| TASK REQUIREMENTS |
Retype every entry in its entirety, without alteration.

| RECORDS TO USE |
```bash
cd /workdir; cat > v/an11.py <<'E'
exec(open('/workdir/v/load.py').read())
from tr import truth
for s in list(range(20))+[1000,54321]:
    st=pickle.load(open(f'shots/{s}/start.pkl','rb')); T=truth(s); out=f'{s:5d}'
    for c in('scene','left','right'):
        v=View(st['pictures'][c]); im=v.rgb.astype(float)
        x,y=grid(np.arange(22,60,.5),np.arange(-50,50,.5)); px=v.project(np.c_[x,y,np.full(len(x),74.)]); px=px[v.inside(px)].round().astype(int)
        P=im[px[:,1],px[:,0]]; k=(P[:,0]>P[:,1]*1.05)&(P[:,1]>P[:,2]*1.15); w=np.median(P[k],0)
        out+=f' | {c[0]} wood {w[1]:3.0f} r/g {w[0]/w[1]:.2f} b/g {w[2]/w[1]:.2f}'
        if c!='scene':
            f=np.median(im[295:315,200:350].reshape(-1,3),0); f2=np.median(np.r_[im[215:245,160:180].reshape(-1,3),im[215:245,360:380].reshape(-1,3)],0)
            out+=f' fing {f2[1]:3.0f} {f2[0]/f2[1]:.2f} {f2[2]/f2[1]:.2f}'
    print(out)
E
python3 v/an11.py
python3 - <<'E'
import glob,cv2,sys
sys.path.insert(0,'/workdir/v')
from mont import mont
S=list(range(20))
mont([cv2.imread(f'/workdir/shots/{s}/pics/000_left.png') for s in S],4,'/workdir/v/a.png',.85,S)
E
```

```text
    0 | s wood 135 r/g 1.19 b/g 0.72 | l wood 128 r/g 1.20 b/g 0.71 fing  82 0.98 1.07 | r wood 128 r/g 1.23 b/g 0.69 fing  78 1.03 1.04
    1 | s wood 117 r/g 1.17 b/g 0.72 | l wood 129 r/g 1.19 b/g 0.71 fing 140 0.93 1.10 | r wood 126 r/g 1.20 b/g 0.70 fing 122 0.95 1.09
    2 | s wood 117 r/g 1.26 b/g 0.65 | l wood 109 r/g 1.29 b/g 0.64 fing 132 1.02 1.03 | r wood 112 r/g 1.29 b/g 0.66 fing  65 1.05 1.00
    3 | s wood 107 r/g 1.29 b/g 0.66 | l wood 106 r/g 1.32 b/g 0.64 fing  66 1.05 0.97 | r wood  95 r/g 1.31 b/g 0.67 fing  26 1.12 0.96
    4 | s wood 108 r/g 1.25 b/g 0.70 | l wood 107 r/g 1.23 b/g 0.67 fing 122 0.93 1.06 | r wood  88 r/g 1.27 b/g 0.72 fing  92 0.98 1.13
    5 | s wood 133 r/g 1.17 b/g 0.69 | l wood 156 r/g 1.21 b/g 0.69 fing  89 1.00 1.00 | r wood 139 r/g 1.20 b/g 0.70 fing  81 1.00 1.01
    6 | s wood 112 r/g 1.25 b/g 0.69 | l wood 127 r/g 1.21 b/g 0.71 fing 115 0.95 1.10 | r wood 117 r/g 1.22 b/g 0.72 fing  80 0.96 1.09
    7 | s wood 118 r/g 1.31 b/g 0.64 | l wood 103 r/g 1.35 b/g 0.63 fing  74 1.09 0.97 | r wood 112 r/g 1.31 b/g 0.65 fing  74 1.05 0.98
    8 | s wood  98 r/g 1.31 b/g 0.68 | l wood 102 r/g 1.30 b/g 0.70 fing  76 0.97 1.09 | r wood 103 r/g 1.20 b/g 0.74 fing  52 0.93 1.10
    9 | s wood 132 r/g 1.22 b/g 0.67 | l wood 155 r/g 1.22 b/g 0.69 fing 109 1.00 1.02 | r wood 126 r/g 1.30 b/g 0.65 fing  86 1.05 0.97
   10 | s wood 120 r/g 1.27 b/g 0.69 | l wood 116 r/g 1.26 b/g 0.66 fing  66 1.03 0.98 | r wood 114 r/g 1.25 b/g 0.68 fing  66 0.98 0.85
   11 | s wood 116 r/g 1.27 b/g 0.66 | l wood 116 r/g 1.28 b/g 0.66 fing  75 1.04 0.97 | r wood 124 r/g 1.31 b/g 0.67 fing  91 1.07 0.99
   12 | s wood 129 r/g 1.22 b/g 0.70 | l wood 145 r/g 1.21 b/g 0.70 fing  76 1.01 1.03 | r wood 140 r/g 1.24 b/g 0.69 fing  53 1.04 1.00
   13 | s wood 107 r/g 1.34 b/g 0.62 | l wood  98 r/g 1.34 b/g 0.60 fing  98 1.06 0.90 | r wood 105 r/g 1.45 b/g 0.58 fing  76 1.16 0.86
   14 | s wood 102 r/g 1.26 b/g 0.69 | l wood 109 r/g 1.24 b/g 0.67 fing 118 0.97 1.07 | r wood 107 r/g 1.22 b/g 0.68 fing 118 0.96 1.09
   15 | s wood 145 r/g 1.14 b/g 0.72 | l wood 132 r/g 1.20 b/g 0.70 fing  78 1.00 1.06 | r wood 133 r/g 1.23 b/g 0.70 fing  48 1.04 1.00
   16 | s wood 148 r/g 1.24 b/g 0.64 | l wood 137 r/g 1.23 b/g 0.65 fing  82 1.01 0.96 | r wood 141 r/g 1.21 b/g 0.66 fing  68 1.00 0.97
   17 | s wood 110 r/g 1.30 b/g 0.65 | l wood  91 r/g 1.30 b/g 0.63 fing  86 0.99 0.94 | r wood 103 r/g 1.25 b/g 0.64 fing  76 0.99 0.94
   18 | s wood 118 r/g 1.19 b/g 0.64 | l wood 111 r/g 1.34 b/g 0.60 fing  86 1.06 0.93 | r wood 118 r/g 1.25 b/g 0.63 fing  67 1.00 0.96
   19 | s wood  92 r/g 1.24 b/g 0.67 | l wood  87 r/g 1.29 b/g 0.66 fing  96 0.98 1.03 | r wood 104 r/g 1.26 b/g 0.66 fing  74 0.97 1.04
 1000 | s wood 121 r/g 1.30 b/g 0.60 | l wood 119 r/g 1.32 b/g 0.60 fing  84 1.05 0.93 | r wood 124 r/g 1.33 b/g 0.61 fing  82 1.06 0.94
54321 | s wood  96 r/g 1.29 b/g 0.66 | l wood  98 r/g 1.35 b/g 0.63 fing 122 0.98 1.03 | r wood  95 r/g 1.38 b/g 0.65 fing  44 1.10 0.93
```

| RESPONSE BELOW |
```bash
cd /workdir; cat > v/an11.py <<'E'
exec(open('/workdir/v/load.py').read())
from tr import truth
for s in list(range(20))+[1000,54321]:
    st=pickle.load(open(f'shots/{s}/start.pkl','rb')); T=truth(s); out=f'{s:5d}'
    for c in('scene','left','right'):
        v=View(st['pictures'][c]); im=v.rgb.astype(float)
        x,y=grid(np.arange(22,60,.5),np.arange(-50,50,.5)); px=v.project(np.c_[x,y,np.full(len(x),74.)]); px=px[v.inside(px)].round().astype(int)
        P=im[px[:,1],px[:,0]]; k=(P[:,0]>P[:,1]*1.05)&(P[:,1]>P[:,2]*1.15); w=np.median(P[k],0)
        out+=f' | {c[0]} wood {w[1]:3.0f} r/g {w[0]/w[1]:.2f} b/g {w[2]/w[1]:.2f}'
        if c!='scene':
            f=np.median(im[295:315,200:350].reshape(-1,3),0); f2=np.median(np.r_[im[215:245,160:180].reshape(-1,3),im[215:245,360:380].reshape(-1,3)],0)
            out+=f' fing {f2[1]:3.0f} {f2[0]/f2[1]:.2f} {f2[2]/f2[1]:.2f}'
    print(out)
E
python3 v/an11.py
python3 - <<'E'
import glob,cv2,sys
sys.path.insert(0,'/workdir/v')
from mont import mont
S=list(range(20))
mont([cv2.imread(f'/workdir/shots/{s}/pics/000_left.png') for s in S],4,'/workdir/v/a.png',.85,S)
E
```

```text
    0 | s wood 135 r/g 1.19 b/g 0.72 | l wood 128 r/g 1.20 b/g 0.71 fing  82 0.98 1.07 | r wood 128 r/g 1.23 b/g 0.69 fing  78 1.03 1.04
    1 | s wood 117 r/g 1.17 b/g 0.72 | l wood 129 r/g 1.19 b/g 0.71 fing 140 0.93 1.10 | r wood 126 r/g 1.20 b/g 0.70 fing 122 0.95 1.09
    2 | s wood 117 r/g 1.26 b/g 0.65 | l wood 109 r/g 1.29 b/g 0.64 fing 132 1.02 1.03 | r wood 112 r/g 1.29 b/g 0.66 fing  65 1.05 1.00
    3 | s wood 107 r/g 1.29 b/g 0.66 | l wood 106 r/g 1.32 b/g 0.64 fing  66 1.05 0.97 | r wood  95 r/g 1.31 b/g 0.67 fing  26 1.12 0.96
    4 | s wood 108 r/g 1.25 b/g 0.70 | l wood 107 r/g 1.23 b/g 0.67 fing 122 0.93 1.06 | r wood  88 r/g 1.27 b/g 0.72 fing  92 0.98 1.13
    5 | s wood 133 r/g 1.17 b/g 0.69 | l wood 156 r/g 1.21 b/g 0.69 fing  89 1.00 1.00 | r wood 139 r/g 1.20 b/g 0.70 fing  81 1.00 1.01
    6 | s wood 112 r/g 1.25 b/g 0.69 | l wood 127 r/g 1.21 b/g 0.71 fing 115 0.95 1.10 | r wood 117 r/g 1.22 b/g 0.72 fing  80 0.96 1.09
    7 | s wood 118 r/g 1.31 b/g 0.64 | l wood 103 r/g 1.35 b/g 0.63 fing  74 1.09 0.97 | r wood 112 r/g 1.31 b/g 0.65 fing  74 1.05 0.98
    8 | s wood  98 r/g 1.31 b/g 0.68 | l wood 102 r/g 1.30 b/g 0.70 fing  76 0.97 1.09 | r wood 103 r/g 1.20 b/g 0.74 fing  52 0.93 1.10
    9 | s wood 132 r/g 1.22 b/g 0.67 | l wood 155 r/g 1.22 b/g 0.69 fing 109 1.00 1.02 | r wood 126 r/g 1.30 b/g 0.65 fing  86 1.05 0.97
   10 | s wood 120 r/g 1.27 b/g 0.69 | l wood 116 r/g 1.26 b/g 0.66 fing  66 1.03 0.98 | r wood 114 r/g 1.25 b/g 0.68 fing  66 0.98 0.85
   11 | s wood 116 r/g 1.27 b/g 0.66 | l wood 116 r/g 1.28 b/g 0.66 fing  75 1.04 0.97 | r wood 124 r/g 1.31 b/g 0.67 fing  91 1.07 0.99
   12 | s wood 129 r/g 1.22 b/g 0.70 | l wood 145 r/g 1.21 b/g 0.70 fing  76 1.01 1.03 | r wood 140 r/g 1.24 b/g 0.69 fing  53 1.04 1.00
   13 | s wood 107 r/g 1.34 b/g 0.62 | l wood  98 r/g 1.34 b/g 0.60 fing  98 1.06 0.90 | r wood 105 r/g 1.45 b/g 0.58 fing  76 1.16 0.86
   14 | s wood 102 r/g 1.26 b/g 0.69 | l wood 109 r/g 1.24 b/g 0.67 fing 118 0.97 1.07 | r wood 107 r/g 1.22 b/g 0.68 fing 118 0.96 1.09
   15 | s wood 145 r/g 1.14 b/g 0.72 | l wood 132 r/g 1.20 b/g 0.70 fing  78 1.00 1.06 | r wood 133 r/g 1.23 b/g 0.70 fing  48 1.04 1.00
   16 | s wood 148 r/g 1.24 b/g 0.64 | l wood 137 r/g 1.23 b/g 0.65 fing  82 1.01 0.96 | r wood 141 r/g 1.21 b/g 0.66 fing  68 1.00 0.97
   17 | s wood 110 r/g 1.30 b/g 0.65 | l wood  91 r/g 1.30 b/g 0.63 fing  86 0.99 0.94 | r wood 103 r/g 1.25 b/g 0.64 fing  76 0.99 0.94
   18 | s wood 118 r/g 1.19 b/g 0.64 | l wood 111 r/g 1.34 b/g 0.60 fing  86 1.06 0.93 | r wood 118 r/g 1.25 b/g 0.63 fing  67 1.00 0.96
   19 | s wood  92 r/g 1.24 b/g 0.67 | l wood  87 r/g 1.29 b/g 0.66 fing  96 0.98 1.03 | r wood 104 r/g 1.26 b/g 0.66 fing  74 0.97 1.04
 1000 | s wood 121 r/g 1.30 b/g 0.60 | l wood 119 r/g 1.32 b/g 0.60 fing  84 1.05 0.93 | r wood 124 r/g 1.33 b/g 0.61 fing  82 1.06 0.94
54321 | s wood  96 r/g 1.29 b/g 0.66 | l wood  98 r/g 1.35 b/g 0.63 fing 122 0.98 1.03 | r wood  95 r/g 1.38 b/g 0.65 fing  44 1.10 0.93
```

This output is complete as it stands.